Nie milkną echa sobotniego koncertu we Wrocławiu. Co rusz ktoś zapytuje, no i jak?, jak było?... Sugeruję rzucenie okiem na bloga, ale nie, chcą bym opowiadał. Najlepiej za każdym razem co innego. Ludzie myślą, że ten jeden koncert składał się z koncertów kilku. Gdy już po raz n-ty opowiada się to samo, człowiek doznaje uczucia deja vu. A ja myślałem, że tego doświadcza się jedynie na początkowym etapie życia.
Kolejna faza Euro przyniosła dwie miłe niespodzianki. Dzielni, waleczni, choć może mało efektowni Islandczycy, dali Brexit Anglikom. A w zasadzie Engexit, bo za cóż tu karać Walijczyków, którzy jednak dostali się do najlepszej ósemki turnieju. Ciekawe kto skomponuje teraz "Kocham cię jak Islandię"?
Biłem także brawo Włochom. Bo ich lubię i już. Wolno mi. Jedni lubią Francuzów (nie pojmuję), inni Hiszpanów (eee tam), a ja od zawsze kibicuję Italii. Za polot, fantazję, za sympatyczne i jedyne w swoim rodzaju symulanctwo (im akurat to przystoi - naszemu Lewemu nie). W pięknym stylu Włosi dwukrotnie położyli na łopatki przedstawicieli Półwyspu Iberyjskiego.
Piękno futbolu na tego typu imprezach bije na głowę przewidywalność choćby takiej Ligi Mistrzów. Tam co roku nuda, albo Real, albo Barcelona, czasem im podskoczy jakieś Atletico, Chelsea czy PSG, ale wierzchołek rozgrywek bywa przewidywalny do bólu. A na Euro proszę bardzo; Hiszpania, Anglia, Chorwacja do domu, a nadal w grze Polska, Islandia czy Walia., Czyż to nie piękne?
Islandia, kraj o liczebności trzystu tysięcy, a więc wielkości zaludnienia naszej Bydgoszczy, daje kopniaka inicjatorom futbolu. A podobno w Islandii do piłki idą ofermy, które nie potrafią grać w ręczną.
Moje prognozy na czwartkowy mecz z Portugalią? Jeśli zagramy tak, jak w pierwszej połowie ze Szwajcarią, to jestem spokojny.
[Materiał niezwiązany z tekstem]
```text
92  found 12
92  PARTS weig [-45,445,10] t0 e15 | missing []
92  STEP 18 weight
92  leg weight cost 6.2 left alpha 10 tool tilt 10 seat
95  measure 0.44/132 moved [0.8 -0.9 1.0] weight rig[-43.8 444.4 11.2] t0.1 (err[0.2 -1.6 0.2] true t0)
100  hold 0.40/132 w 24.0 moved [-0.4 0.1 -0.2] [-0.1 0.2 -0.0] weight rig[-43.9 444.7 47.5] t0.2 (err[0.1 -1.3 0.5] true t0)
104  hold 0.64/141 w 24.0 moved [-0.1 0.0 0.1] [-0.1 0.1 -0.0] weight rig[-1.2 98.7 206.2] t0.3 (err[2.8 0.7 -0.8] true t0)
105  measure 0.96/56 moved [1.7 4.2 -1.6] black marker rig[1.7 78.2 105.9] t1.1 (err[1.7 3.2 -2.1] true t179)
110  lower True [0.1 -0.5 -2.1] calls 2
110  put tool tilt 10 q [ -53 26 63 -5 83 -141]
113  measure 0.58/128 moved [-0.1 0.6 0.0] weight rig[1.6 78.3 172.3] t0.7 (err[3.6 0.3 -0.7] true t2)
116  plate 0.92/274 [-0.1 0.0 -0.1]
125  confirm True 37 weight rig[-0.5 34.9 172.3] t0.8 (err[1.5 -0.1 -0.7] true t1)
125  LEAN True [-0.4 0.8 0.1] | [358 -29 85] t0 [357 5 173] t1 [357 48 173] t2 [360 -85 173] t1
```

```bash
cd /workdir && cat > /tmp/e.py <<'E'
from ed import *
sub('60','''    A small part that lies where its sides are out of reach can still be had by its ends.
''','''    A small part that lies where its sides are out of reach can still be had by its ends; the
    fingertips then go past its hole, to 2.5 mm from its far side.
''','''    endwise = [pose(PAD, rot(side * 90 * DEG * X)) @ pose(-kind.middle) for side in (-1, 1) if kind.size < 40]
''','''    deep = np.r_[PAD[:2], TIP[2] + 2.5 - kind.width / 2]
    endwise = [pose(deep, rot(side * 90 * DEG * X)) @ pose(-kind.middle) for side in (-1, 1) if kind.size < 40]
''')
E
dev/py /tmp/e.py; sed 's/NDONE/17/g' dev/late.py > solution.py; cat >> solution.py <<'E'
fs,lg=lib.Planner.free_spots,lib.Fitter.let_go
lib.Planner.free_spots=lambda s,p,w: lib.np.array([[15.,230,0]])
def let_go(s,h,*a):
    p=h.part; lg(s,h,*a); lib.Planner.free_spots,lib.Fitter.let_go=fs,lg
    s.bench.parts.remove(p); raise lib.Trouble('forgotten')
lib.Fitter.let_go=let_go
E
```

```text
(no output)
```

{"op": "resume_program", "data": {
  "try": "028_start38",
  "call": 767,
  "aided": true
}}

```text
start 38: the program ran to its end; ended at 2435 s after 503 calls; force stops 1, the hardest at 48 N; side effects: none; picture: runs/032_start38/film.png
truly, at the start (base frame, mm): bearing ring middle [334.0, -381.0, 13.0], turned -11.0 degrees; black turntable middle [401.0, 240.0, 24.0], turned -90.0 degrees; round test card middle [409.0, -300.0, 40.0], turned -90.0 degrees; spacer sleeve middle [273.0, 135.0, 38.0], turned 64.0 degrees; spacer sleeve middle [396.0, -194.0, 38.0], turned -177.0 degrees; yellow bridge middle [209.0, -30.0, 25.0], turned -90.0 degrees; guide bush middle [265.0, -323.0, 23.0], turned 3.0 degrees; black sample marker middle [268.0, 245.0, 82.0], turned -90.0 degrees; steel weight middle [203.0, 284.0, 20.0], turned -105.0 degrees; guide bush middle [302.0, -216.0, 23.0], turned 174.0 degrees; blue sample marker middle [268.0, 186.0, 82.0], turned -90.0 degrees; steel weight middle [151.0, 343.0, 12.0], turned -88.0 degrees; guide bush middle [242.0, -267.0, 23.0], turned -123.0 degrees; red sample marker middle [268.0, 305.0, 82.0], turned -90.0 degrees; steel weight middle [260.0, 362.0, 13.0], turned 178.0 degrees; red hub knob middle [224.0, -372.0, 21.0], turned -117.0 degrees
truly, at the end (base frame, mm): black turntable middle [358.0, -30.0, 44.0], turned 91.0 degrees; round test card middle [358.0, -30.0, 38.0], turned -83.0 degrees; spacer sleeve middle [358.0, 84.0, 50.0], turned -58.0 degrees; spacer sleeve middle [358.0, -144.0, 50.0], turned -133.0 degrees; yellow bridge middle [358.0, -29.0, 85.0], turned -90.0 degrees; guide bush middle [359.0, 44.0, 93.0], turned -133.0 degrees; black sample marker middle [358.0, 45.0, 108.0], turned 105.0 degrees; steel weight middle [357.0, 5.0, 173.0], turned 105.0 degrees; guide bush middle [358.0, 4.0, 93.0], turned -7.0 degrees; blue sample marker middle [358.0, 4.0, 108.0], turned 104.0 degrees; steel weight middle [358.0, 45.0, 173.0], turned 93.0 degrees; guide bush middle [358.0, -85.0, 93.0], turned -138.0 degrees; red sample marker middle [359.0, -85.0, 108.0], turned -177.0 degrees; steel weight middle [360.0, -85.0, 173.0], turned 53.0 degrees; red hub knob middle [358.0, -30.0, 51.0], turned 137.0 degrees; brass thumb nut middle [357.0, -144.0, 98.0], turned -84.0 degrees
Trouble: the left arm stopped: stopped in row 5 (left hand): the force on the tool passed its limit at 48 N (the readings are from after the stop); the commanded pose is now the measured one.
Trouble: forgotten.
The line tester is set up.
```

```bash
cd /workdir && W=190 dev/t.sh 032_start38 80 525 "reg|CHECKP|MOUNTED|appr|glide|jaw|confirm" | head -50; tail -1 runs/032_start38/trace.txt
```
Poza tym, wierzę w jakąś nadprzyrodzoną moc, wszak mamy historyczną szansę na medal z Mistrzostw Europy. Wygrana z Portugalią automatycznie daje nam brąz. A to z powodu braku meczu o trzecie miejsce. Choć tego akurat nie pochwalam.
Zmieniając temat.... Włączyłem wczoraj Synowi fragment albumu Port Noir "Any Way The Wind Carries". Młodziak przecierał oczy ze zdziwienia, że staruszkowi taka muza wchodzi, bo to przesz jego granie - a nie znał. Zaraz poklikał, poszukał, no i znalazł jakieś foldery, plakaty z różnych festiwali, na których Port Noir grywa(ł) u boku jego idoli. Dobrze jest młodzieńca czymś zaskoczyć, wszak z reguły bywa odwrotnie. Z tym, że owe zaskoczenia polegają na co najwyżej lepszej przeciętności, albowiem najlepsza muzyka i tak od zawsze gości na mych płytowych półkach.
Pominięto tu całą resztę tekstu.